Operation Manual

Instructies Voor de Installateur
6
2.1 Aansluiting op de waterleiding
Voorkom het risico van verstoppingen of beschadigingen: als de
waterleiding nieuw is of langdurig ongebruikt gebleven, moet u, voordat u de
aansluiting op de waterleiding uitvoert, controleren of het water helder is en
zonder vervuiling om schade aan het apparaat te voorkomen. Gebruik voor
de aansluiting van de vaatwasser op de waterleiding, uitsluitend nieuwe
slangen; gebruik nooit oude of reeds gebruikte slangen.

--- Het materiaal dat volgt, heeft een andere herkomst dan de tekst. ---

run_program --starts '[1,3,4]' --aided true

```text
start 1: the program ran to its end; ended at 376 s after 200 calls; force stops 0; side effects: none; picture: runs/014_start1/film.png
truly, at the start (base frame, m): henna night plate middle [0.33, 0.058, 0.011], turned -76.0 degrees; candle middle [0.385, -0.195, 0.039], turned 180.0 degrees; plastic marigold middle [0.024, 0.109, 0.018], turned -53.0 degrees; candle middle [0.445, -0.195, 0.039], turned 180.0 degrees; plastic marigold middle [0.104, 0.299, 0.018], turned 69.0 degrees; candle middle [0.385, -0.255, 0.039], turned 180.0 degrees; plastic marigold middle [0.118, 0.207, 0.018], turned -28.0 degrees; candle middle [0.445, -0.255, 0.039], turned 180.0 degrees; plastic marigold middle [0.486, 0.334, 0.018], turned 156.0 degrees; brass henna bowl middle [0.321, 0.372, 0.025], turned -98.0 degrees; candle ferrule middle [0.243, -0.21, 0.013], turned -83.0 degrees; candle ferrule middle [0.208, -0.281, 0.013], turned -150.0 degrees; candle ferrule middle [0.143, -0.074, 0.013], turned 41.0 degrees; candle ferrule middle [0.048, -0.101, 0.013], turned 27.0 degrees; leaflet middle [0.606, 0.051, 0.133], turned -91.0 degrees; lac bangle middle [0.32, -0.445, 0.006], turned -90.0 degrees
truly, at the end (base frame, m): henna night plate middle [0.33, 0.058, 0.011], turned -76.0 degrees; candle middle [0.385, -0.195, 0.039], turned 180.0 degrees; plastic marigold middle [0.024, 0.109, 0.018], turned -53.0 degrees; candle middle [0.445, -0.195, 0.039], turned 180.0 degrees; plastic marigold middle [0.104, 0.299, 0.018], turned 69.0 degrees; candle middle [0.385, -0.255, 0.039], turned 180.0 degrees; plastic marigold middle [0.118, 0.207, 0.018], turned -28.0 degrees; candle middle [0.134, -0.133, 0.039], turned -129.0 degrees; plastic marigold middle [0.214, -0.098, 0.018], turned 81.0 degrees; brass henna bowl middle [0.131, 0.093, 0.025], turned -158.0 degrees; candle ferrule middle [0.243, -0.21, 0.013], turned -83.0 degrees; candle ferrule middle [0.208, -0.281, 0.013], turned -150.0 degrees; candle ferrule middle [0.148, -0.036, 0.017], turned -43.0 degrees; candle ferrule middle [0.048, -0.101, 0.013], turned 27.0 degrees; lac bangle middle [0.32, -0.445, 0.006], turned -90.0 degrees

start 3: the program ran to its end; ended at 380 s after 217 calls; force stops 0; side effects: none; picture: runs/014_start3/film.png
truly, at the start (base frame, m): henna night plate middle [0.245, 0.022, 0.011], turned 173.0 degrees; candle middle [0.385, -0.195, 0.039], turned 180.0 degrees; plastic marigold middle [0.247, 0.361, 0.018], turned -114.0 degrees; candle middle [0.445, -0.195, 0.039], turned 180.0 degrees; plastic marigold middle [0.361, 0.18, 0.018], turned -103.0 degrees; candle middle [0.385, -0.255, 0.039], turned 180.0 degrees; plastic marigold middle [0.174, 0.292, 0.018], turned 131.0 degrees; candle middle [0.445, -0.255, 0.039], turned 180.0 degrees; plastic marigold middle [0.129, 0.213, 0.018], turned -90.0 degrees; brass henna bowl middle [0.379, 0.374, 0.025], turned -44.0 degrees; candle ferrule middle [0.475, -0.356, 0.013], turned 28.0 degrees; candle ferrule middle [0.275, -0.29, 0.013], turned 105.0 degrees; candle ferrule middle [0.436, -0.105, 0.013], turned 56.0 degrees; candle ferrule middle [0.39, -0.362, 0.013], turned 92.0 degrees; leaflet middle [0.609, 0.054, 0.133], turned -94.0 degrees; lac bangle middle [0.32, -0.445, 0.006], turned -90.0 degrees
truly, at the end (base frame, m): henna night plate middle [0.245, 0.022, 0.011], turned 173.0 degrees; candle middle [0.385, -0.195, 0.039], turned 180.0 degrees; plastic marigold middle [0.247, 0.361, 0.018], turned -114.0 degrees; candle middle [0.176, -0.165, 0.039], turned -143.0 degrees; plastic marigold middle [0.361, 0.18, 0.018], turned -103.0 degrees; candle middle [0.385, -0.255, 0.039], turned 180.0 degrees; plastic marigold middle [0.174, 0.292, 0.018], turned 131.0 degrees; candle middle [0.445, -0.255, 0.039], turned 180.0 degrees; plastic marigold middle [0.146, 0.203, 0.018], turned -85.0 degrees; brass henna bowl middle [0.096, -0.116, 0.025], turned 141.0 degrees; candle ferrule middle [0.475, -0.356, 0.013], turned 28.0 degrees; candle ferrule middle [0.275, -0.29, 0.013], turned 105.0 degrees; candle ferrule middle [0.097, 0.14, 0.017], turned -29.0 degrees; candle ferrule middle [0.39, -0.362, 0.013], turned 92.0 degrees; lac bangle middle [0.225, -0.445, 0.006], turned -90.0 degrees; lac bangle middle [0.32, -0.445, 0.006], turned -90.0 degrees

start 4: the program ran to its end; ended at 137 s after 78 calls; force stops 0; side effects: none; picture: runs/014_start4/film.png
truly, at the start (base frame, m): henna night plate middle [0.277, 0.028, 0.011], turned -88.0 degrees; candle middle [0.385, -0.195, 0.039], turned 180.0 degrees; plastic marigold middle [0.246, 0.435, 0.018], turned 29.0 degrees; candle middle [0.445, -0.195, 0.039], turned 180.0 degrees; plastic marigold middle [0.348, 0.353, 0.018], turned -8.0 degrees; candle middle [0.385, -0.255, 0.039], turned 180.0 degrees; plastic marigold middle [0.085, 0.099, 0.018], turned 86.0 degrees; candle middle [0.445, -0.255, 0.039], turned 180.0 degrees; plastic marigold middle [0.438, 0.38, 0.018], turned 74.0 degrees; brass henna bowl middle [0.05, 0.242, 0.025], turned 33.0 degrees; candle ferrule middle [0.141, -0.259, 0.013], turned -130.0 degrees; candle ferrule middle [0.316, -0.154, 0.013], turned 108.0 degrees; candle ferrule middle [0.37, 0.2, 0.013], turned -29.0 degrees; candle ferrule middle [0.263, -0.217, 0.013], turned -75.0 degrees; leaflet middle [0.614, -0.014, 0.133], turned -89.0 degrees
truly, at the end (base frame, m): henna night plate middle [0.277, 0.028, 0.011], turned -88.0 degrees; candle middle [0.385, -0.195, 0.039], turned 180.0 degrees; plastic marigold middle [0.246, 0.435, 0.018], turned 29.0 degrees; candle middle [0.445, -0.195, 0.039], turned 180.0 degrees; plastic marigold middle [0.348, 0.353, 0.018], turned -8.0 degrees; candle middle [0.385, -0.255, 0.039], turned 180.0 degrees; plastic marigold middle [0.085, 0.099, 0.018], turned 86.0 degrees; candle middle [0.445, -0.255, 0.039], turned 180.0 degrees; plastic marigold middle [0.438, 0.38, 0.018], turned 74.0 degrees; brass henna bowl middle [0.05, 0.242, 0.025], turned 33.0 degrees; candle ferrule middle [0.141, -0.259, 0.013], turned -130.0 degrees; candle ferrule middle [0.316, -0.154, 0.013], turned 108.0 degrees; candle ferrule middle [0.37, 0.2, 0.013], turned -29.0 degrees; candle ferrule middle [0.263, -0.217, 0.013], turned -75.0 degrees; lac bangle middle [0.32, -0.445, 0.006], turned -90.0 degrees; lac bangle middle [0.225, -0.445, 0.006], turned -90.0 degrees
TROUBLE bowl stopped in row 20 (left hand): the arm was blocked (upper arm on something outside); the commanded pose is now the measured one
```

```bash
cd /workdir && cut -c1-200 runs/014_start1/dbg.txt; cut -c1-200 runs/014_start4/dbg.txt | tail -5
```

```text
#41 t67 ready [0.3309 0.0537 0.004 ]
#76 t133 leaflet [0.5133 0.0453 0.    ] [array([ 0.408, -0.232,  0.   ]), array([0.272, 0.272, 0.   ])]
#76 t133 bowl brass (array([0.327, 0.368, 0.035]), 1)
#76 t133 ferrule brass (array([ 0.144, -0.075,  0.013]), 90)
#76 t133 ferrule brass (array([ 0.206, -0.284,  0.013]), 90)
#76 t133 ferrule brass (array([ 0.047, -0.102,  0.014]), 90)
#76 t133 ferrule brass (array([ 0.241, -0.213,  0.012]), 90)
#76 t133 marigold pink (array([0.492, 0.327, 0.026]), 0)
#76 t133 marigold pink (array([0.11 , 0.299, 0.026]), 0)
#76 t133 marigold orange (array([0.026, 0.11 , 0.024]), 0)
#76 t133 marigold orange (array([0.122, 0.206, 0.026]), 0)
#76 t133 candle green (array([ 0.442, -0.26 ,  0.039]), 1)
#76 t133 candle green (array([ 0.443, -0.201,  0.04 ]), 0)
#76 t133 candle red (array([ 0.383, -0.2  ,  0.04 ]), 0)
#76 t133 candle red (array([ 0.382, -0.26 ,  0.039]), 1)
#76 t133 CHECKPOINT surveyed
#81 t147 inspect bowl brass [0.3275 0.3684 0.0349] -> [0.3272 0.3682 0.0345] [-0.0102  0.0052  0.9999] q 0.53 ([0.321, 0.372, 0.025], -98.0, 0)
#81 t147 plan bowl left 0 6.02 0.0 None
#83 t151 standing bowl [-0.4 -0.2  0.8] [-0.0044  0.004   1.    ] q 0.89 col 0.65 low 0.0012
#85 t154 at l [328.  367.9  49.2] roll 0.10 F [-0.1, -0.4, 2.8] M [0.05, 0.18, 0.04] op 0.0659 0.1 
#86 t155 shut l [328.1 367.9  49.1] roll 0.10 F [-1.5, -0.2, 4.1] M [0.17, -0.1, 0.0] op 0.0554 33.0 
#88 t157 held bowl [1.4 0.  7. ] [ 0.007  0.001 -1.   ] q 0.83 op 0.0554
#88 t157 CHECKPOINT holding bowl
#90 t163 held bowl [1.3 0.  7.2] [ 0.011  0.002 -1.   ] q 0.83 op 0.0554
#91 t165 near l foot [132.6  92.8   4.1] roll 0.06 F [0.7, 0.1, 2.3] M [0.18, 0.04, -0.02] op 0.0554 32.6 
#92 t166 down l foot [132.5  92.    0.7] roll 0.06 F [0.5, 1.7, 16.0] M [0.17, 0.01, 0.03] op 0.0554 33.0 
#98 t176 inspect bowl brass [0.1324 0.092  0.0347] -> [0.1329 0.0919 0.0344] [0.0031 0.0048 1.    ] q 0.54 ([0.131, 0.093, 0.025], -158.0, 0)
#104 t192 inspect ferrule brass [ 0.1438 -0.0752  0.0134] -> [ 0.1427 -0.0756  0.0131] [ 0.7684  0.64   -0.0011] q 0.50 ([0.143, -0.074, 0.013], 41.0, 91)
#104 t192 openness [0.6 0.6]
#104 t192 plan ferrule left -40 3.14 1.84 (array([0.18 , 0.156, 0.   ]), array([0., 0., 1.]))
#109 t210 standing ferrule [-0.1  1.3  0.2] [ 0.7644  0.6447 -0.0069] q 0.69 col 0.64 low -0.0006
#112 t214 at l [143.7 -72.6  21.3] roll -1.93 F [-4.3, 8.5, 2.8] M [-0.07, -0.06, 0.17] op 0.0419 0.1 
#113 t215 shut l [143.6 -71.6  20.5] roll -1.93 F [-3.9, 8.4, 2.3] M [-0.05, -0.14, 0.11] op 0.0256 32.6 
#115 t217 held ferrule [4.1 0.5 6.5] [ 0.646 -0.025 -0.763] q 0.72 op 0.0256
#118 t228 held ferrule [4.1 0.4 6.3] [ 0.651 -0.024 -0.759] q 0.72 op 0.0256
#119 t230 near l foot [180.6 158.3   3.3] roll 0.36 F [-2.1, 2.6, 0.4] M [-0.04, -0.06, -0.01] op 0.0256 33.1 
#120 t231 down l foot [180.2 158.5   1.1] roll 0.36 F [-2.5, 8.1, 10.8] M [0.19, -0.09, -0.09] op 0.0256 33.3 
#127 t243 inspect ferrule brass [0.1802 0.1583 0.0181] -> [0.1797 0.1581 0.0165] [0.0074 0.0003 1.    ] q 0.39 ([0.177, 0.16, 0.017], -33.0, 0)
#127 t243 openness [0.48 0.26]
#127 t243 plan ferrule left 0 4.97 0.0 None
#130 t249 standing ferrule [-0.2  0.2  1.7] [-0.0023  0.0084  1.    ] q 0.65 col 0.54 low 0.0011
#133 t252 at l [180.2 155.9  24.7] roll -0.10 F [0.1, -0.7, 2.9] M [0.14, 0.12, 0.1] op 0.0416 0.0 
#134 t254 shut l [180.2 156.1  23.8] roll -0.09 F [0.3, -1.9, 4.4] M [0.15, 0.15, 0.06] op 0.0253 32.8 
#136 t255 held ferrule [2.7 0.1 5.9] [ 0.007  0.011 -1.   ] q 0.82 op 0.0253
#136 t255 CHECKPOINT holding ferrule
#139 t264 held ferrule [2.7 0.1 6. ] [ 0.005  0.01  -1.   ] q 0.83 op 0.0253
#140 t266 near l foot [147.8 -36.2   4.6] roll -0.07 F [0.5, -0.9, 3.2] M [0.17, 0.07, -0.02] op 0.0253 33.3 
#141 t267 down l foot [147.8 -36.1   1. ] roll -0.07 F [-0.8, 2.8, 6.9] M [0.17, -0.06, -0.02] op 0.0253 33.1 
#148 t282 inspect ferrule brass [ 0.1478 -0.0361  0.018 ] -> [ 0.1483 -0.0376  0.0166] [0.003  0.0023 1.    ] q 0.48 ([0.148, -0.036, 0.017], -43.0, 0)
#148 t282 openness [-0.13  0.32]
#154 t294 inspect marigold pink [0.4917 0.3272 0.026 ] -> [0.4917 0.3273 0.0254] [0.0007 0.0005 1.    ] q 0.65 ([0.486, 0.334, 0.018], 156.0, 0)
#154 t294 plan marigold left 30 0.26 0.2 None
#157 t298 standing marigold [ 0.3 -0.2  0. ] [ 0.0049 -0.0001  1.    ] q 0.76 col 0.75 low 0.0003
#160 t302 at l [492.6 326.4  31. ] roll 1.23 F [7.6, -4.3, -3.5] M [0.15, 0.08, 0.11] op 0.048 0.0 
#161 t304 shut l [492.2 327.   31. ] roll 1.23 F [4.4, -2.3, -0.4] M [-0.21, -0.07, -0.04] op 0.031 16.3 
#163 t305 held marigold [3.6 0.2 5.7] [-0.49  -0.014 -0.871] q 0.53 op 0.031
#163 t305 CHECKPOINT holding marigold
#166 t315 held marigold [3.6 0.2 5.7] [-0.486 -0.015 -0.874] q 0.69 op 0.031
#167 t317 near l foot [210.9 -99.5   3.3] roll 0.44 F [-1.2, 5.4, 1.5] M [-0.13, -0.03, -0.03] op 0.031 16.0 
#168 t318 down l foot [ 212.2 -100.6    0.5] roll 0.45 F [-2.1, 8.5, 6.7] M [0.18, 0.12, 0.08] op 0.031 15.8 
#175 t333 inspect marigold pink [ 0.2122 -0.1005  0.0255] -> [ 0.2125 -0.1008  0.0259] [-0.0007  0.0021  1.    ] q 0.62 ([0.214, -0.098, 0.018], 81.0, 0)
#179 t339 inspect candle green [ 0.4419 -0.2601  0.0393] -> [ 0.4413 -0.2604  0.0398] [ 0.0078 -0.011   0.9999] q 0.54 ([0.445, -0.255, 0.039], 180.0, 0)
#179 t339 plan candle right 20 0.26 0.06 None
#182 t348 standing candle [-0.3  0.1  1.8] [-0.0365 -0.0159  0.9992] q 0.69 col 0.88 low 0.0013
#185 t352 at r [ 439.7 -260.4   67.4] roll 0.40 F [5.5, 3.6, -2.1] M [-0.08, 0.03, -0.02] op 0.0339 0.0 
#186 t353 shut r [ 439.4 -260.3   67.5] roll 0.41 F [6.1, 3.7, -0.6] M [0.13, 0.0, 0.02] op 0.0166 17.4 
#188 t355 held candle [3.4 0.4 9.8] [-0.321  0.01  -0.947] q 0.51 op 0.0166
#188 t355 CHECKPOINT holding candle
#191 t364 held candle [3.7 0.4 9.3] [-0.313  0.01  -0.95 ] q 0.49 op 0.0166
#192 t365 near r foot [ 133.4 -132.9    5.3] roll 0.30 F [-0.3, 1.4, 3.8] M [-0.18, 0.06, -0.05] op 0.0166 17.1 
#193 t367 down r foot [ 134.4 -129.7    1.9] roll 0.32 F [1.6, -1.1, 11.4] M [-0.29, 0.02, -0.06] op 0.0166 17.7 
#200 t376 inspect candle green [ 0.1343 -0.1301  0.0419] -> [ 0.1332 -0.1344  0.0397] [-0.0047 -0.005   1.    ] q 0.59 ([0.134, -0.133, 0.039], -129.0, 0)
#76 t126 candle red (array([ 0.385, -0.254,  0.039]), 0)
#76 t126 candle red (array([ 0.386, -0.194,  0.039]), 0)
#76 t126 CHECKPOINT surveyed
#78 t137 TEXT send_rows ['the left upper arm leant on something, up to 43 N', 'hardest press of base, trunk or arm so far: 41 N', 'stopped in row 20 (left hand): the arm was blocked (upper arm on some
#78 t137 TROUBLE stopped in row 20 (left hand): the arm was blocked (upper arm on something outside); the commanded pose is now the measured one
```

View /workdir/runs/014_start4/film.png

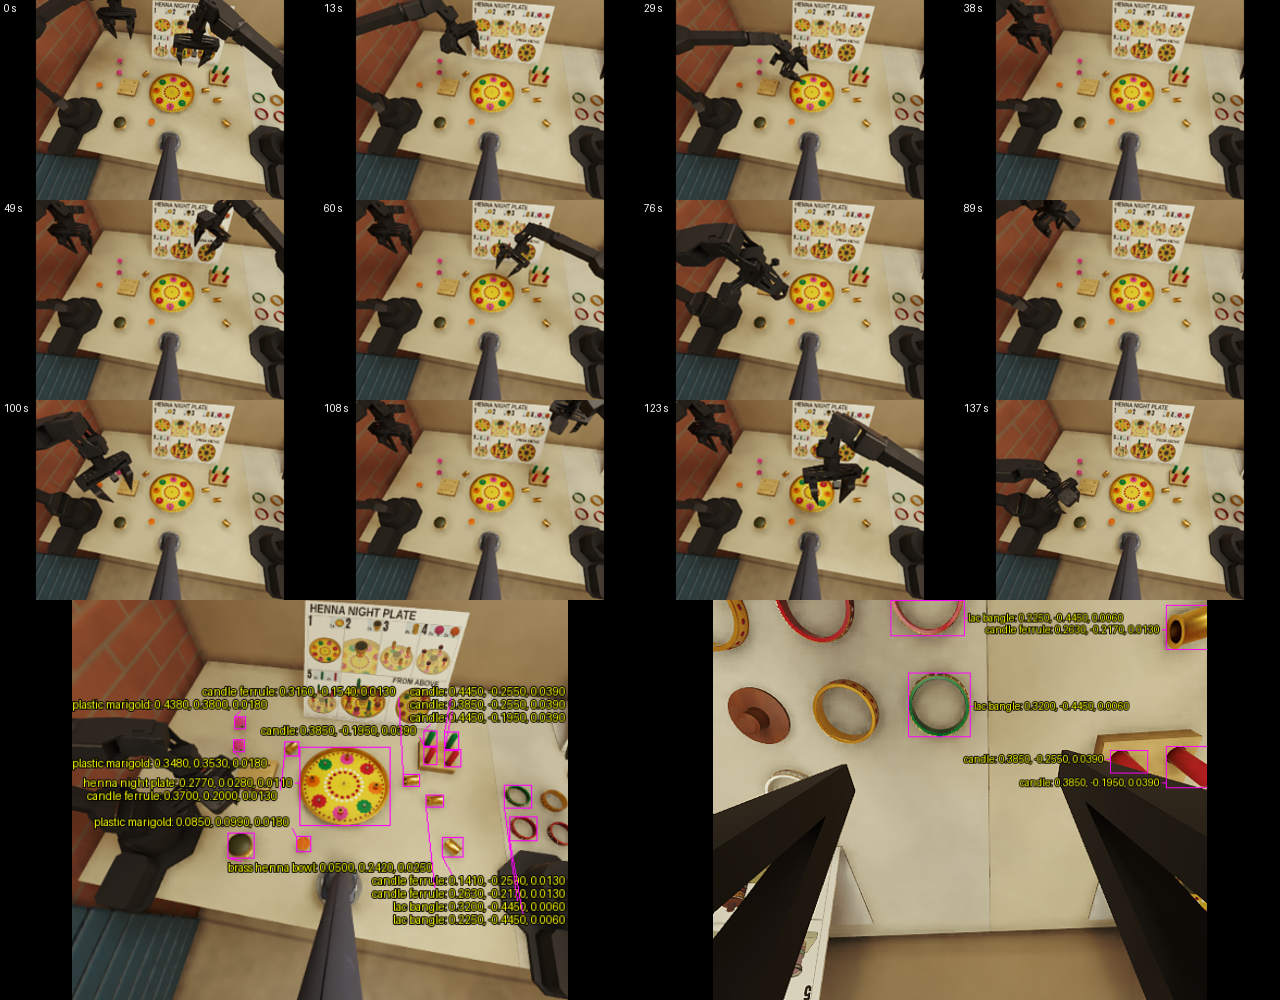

AANSLUITING OP DE WATERKRAAN
Sluit de toevoerslang, na plaatsing van het bij de vaatwasser
geleverde filter A, aan op een koudwaterkraan met een
schroefdraad van ¾" gas. Draai de slang met de hand
stevig vast en draai hem nog circa een kwartslag na met
een tang.
Bij de met ACQUASTOP uitgeruste modellen is het filter
al in de ring met schroefdraad aangebracht.
De vaatwasser kan worden gevuld met water van maximaal 60°C. Bij
gebruik van warm water zal de wastijd met circa 20 minuten worden
teruggebracht, hoewel de efficiëntie iets minder zal zijn. De aansluiting moet
worden uitgevoerd op de warmwaterleiding van het huis en op dezelfde wijze
als beschreven voor het koude water.
AANSLUITING OP DE AFVOER
Plaats de afvoerslang in een
afvoerpijp met een minimum-
diameter van 4 cm; de slang kan
ook in de gootsteen worden
gehangen met behulp van de
bijgesloten slanghouder, waarbij er
echter voor moet worden opgelet dat
hij niet wordt geknikt of afgeklemd.
Het is belangrijk dat de slang niet
kan losraken en vallen. Om deze
reden heeft de slanghouder een gat
waarmee hij met behulp van een
touwtje aan de pijp of kraan kan
worden bevestigd.
Het vrije eind moet op een hoogte tussen de 30 en 100 cm worden
aangebracht en mag nooit onder water staan. Horizontaal geplaatste
verlengstukken mogen maximaal 3 m lang zijn en in dat geval moet de
afvoerslang maximaal 85 cm van de grond af worden aangebracht.